Topics of interest include, but are not limited to:
• Offline RL: Algorithms, theory, and applications of RL trained from offline datasets, including long-horizon and safety-constrained settings.
• Offline RL for Foundation Models: RLHF, reasoning model training, and alignment using offline data.
• Black-Box Optimization from Offline Data: Model-based optimization and high-throughput experimental design in few- or single-round settings.
• Contextual Bandits from Logged Data: Learning and evaluation using large-scale interaction logs.
• Off-Policy Evaluation and Policy Comparison: Reliable evaluation, confidence estimation, and counterfactual reasoning.
• Hybrid Offline-to-Online Learning: Methods combining offline datasets with limited online interaction.

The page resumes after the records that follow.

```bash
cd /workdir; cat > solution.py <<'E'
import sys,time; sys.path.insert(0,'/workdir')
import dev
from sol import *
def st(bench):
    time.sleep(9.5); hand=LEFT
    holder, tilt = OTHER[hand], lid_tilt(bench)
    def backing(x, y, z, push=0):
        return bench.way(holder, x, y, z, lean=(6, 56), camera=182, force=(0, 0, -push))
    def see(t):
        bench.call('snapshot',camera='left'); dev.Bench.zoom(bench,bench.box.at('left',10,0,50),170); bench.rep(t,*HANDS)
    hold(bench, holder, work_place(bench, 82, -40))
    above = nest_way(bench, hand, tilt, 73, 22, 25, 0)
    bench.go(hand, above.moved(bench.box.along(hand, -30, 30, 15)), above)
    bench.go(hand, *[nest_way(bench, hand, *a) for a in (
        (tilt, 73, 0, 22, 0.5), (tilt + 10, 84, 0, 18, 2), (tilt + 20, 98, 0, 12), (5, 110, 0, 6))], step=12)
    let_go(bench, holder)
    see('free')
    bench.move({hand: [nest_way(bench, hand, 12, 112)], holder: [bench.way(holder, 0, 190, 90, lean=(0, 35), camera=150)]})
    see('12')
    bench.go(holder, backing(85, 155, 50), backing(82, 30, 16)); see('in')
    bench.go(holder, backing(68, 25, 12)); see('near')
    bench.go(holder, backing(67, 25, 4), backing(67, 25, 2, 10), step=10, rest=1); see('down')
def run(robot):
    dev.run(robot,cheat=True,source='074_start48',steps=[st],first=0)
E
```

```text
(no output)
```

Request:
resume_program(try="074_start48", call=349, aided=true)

• Uncertainty Quantification for Offline Decision-Making: Conformal prediction and risk-aware learning.
• Causal Inference from Observational Data: Leveraging causal structure for improved decision-making.
• Generative Models for Decision-Making: Deep generative approaches for policy learning and design optimization.
• Multi-Task and Multi-Objective Learning: Scaling offline methods across tasks and objectives.
• Benchmarks and Evaluation Protocols: Realistic datasets and metrics reflecting real-world deployment challenges.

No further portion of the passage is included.